Computes the vampire numbers between the specified limits, distributing the computation across all the available processor cores on the machine or network.

Each worker handles 100 numbers. Therefore for a range of 100000 numbers (e.g., between 100000 and 200000), the number of worker actors created was 1000.

Instructions

Run the program with the command

mix run proj1.exs [lower_limit] [upper_limit]

Results

The following timings were obtained for different sizes of worker actors (executing the program for the range 100000 to 200000):

Size of worker actors Time - real Time - user Time - sys Parallelism
1 0m14.177s 0m26.459s 0m1.253s 1.958
5 0m11.851s 0m39.509s 0m0.653s 3.388
10 0m10.649s 0m39.422s 0m0.463s 3.754
20 0m10.748s 0m38.801s 0m0.383s 3.645
30 0m10.414s 0m38.800s 0m0.357s 3.76
50 0m11.395s 0m37.490s 0m0.393s 3.324
100 0m10.039s 0m37.186s 0m0.307s 3.735
200 0m10.147s 0m37.688s 0m0.311s 3.745

The above runs were performed one after to simulate a consistent load on the system.
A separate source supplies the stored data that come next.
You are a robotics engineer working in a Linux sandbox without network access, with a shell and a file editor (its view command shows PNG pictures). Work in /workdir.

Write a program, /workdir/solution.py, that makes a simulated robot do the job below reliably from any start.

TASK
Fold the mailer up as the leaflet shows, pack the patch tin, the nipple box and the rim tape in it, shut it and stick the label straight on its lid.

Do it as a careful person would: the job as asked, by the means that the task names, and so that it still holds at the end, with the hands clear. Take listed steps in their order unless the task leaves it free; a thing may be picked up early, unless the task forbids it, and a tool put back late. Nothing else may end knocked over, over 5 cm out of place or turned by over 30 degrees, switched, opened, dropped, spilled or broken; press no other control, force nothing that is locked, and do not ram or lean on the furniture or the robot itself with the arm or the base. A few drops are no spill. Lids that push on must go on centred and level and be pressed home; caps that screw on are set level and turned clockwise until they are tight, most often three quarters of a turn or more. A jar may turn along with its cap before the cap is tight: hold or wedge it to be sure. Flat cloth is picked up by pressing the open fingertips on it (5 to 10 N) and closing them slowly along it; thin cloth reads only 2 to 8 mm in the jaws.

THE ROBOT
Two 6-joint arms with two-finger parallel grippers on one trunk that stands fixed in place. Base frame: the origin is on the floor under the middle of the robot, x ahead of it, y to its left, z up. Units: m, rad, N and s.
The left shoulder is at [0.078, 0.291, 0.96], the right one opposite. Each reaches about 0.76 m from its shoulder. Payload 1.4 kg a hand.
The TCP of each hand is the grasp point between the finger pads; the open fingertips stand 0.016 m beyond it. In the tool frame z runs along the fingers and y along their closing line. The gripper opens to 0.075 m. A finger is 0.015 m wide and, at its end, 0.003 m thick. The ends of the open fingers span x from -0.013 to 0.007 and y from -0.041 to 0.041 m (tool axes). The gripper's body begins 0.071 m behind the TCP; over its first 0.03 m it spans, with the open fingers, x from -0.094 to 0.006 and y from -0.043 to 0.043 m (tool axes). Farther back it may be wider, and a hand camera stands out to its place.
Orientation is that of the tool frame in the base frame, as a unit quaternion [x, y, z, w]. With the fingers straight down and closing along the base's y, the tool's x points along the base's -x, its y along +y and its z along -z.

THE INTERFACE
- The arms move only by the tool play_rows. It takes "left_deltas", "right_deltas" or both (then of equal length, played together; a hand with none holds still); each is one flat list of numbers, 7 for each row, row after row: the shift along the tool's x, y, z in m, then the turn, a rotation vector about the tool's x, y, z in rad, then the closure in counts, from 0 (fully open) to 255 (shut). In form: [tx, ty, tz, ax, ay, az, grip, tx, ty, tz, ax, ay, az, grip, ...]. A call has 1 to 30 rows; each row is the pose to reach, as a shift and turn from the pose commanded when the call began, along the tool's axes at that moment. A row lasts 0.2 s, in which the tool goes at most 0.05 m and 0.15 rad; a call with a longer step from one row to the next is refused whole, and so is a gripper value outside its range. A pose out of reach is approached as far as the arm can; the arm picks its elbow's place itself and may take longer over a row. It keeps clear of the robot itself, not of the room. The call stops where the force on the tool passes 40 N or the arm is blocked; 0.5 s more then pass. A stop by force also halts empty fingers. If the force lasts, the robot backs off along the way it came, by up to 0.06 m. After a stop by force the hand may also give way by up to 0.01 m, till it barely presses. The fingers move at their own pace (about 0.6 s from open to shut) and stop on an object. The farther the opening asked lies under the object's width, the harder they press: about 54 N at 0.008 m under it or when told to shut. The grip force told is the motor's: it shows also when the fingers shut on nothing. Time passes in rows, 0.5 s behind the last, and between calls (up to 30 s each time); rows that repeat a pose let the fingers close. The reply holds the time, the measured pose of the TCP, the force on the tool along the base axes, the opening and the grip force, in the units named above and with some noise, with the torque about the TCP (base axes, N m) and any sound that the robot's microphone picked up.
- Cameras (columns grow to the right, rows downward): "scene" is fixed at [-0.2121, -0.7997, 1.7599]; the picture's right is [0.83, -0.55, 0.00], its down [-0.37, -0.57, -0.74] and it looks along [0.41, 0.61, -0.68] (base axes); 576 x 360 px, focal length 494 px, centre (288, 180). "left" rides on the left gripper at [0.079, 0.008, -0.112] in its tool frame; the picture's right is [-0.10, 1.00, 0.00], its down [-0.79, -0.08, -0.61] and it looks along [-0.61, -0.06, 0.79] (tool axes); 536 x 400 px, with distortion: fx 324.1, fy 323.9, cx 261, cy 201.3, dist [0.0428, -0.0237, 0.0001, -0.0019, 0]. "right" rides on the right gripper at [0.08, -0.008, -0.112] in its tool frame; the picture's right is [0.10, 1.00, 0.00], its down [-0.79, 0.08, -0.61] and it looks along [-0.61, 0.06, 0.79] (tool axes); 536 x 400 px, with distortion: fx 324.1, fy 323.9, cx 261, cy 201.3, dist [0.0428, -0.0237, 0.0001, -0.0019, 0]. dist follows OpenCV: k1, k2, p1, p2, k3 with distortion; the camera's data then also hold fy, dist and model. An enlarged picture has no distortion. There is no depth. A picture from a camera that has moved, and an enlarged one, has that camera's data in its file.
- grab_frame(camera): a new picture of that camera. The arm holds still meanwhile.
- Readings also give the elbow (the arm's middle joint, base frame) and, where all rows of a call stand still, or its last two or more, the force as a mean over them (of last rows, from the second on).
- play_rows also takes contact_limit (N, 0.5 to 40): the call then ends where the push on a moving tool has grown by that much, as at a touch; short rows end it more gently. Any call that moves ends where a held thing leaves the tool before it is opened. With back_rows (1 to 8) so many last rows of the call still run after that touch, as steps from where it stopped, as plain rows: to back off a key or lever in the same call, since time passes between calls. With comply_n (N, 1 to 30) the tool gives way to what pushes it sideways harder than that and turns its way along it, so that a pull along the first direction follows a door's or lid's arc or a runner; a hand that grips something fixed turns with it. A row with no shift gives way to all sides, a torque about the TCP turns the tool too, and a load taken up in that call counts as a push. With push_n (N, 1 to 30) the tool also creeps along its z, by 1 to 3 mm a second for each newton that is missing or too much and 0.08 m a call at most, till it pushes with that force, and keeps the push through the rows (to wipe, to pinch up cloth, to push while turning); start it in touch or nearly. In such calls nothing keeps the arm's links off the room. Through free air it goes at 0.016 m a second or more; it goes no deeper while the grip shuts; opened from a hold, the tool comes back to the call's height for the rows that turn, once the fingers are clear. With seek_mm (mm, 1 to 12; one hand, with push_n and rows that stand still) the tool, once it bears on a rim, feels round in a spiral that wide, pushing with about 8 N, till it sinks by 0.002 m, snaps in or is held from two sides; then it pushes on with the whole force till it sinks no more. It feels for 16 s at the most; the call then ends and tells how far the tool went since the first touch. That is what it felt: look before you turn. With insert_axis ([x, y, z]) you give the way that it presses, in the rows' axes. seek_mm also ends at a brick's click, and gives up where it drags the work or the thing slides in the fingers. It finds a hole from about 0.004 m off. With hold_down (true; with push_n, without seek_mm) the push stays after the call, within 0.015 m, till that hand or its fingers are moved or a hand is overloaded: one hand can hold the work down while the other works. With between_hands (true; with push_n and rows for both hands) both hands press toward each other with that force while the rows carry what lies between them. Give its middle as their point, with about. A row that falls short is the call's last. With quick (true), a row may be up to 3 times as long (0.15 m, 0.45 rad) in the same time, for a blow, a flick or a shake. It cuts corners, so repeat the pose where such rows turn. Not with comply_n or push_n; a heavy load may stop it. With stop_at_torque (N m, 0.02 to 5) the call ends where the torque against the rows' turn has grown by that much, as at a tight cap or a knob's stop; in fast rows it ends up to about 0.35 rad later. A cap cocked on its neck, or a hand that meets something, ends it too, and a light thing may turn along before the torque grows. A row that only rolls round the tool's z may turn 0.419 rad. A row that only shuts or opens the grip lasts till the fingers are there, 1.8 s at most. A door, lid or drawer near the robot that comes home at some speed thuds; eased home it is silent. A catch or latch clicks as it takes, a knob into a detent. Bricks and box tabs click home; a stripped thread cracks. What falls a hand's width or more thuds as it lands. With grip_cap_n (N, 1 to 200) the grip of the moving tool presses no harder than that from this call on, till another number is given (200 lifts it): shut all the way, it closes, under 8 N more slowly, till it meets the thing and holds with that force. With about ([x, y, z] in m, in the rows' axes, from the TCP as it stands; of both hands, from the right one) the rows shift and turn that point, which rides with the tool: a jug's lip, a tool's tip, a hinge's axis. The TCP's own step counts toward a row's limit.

We chose the size of the worker actors to be 100 for our computer (though smaller worker sizes resulted in more parallelism) as:

  • The computer was able to handle 100 numbers in each actor.
  • If we choose a smaller size, there would be more actors and the process limit would be met for a larger range.
  • If we choose a smaller size, more time would be spent in communication (ideally we want to spend more time in computation).

Sample Output

$ mix run proj1.exs 100000 200000 102510 510 201
104260 401 260
105210 501 210
105264 516 204
105750 705 150
108135 801 135
110758 701 158
115672 761 152
116725 725 161
117067 701 167
118440 840 141
120600 600 201
123354 534 231
124483 443 281
125248 824 152
125433 543 231
125460 615 204 510 246
125500 500 251
126027 627 201
126846 486 261
129640 926 140
129775 725 179
131242 422 311
132430 410 323
133245 423 315
134725 425 317
135828 588 231
135837 387 351
136525 635 215
136948 938 146
140350 401 350
145314 414 351
146137 461 317
146952 942 156
150300 501 300
152608 608 251
152685 585 261
153436 431 356
156240 651 240
156289 581 269
156915 951 165
162976 926 176
163944 414 396
172822 782 221
173250 750 231
174370 470 371
175329 759 231
180225 801 225
180297 897 201
182250 810 225
182650 650 281
186624 864 216
190260 906 210
192150 915 210
193257 591 327
193945 491 395
197725 719 275

Running time for the above sample output

$ time mix run proj1.exs 100000 200000
...
real 0m9.925s
user 0m36.048s
sys 0m0.351s

Ratio of CPU time to real time = (36.048 + 0.351) / 9.925 = 3.667

Larger problems

  • We could solve the following problem (100,000 to 1,000,000)
$ time mix run proj1.exs 100000 1000000
...
809964 906 894
815958 951 858
829696 926 896
841995 945 891
939658 986 953

real 1m27.608s
user 5m7.971s
sys 0m1.461s
  • The last vampire number we could find was 939658 (when we executed the program for the range 100000 to 6000000)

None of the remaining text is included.